Competitive Edge Ocugen operates in a highly competitive and capital‑intensive corner of biotech but has carved out a distinctive niche in inherited retinal diseases and other eye disorders. Its main edge is a “gene‑agnostic” modifier gene therapy platform that aims to treat many mutations with a single approach, rather than one mutation at a time. That concept, plus regulatory designations like orphan and RMAT status, gives it differentiation and some development advantages. However, it remains a small player facing large, well‑funded competitors in gene therapy and ophthalmology, with no approved products yet. Its competitive position will be defined by whether late‑stage trials deliver clear, compelling benefits versus both existing care and rival experimental therapies.


Innovation and R&D

Innovation and R&D Innovation is the core of Ocugen’s story. The modifier gene therapy platform is scientifically ambitious, aiming to reset broader retinal function rather than simply replacing one gene. Lead programs like OCU400 (for retinitis pigmentosa and LCA) and OCU410/OCU410ST (for geographic atrophy and Stargardt disease) target conditions with few or no approved treatments, which strengthens the strategic logic of the R&D focus. The pipeline is diversified within eye diseases and has some optionality beyond ophthalmology, though prior efforts such as the COVID vaccine highlight both the potential for rapid pivots and the risk that not all avenues will prove commercially viable. Execution risk is high: outcomes of Phase 3 and pivotal Phase 2/3 trials, regulatory feedback, and safety profiles will largely determine whether this innovation translates into real-world impact.


Summary

Ocugen today is a classic early‑stage biotech: scientifically bold, commercially unproven, and financially reliant on external funding. The financial statements show a small company with minimal revenue, recurring but relatively stable losses, and a modest cash base that needs to be replenished over time to support ongoing trials.
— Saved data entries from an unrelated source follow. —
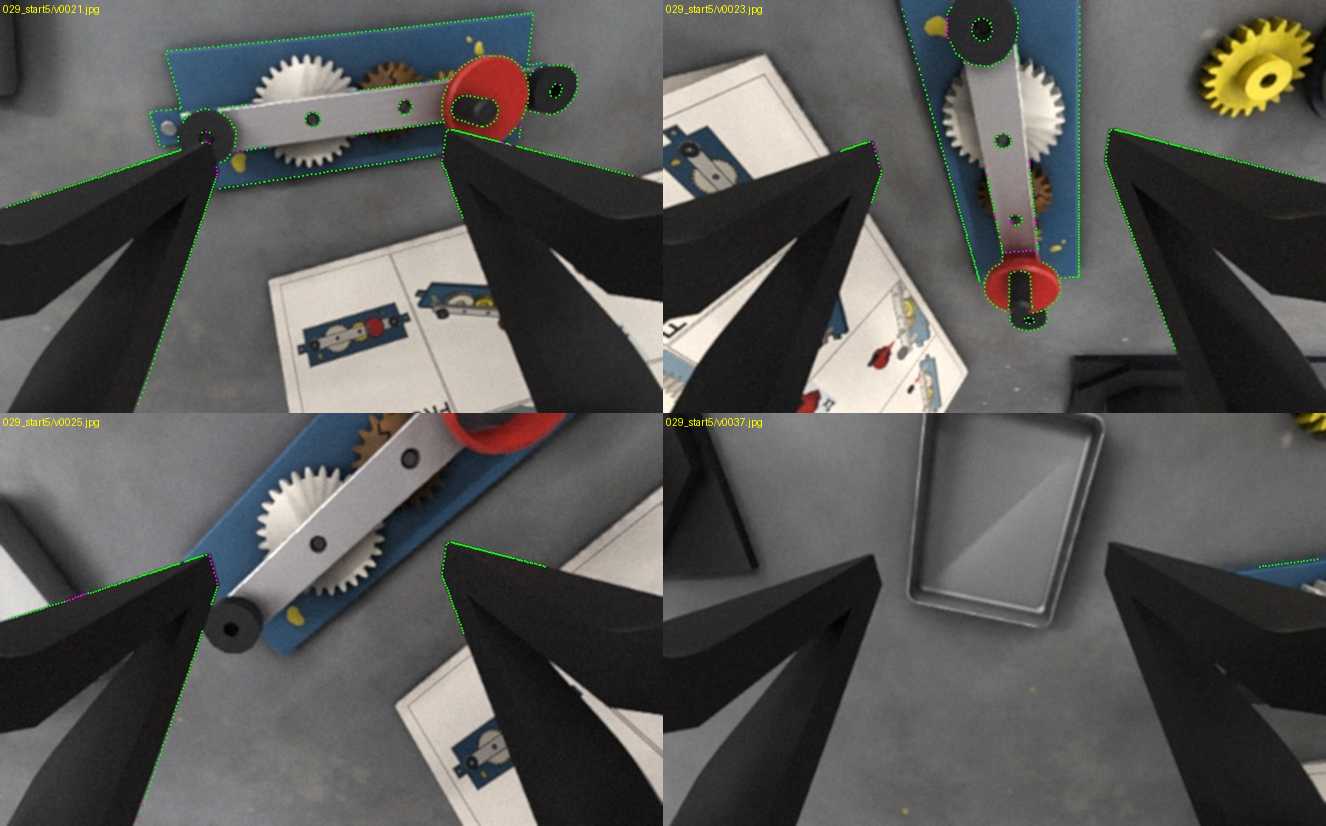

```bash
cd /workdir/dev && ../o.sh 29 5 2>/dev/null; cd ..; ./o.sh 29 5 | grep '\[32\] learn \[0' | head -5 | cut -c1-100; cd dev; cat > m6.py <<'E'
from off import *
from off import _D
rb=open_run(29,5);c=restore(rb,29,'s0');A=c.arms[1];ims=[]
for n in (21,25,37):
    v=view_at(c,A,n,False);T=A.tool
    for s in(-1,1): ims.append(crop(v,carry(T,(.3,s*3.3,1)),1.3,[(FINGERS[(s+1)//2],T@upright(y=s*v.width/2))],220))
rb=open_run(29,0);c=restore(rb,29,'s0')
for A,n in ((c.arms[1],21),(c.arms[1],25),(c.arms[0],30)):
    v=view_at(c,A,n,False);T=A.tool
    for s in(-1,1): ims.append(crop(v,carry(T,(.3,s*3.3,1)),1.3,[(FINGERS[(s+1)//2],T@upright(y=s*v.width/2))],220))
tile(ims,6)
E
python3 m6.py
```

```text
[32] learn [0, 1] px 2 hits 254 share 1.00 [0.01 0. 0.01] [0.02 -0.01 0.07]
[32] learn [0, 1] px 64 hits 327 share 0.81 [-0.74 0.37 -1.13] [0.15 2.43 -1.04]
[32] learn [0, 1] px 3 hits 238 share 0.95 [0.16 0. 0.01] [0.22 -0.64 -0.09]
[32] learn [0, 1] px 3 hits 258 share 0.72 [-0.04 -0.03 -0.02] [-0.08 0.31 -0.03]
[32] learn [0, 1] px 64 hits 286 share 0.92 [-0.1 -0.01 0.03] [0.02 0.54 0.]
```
Strategically, its appeal centers on a differentiated gene therapy platform and a pipeline aimed at serious eye diseases with high unmet need, supported by favorable regulatory designations. The central tension is straightforward: if its late‑stage studies succeed, Ocugen could transform its financial profile and competitive standing; if they disappoint, the lack of diversification in approved products and the limited balance sheet would be significant constraints. Key things to watch are clinical trial readouts, regulatory milestones, partnership activity, and how the company manages its cash burn and fundraising over the next few years.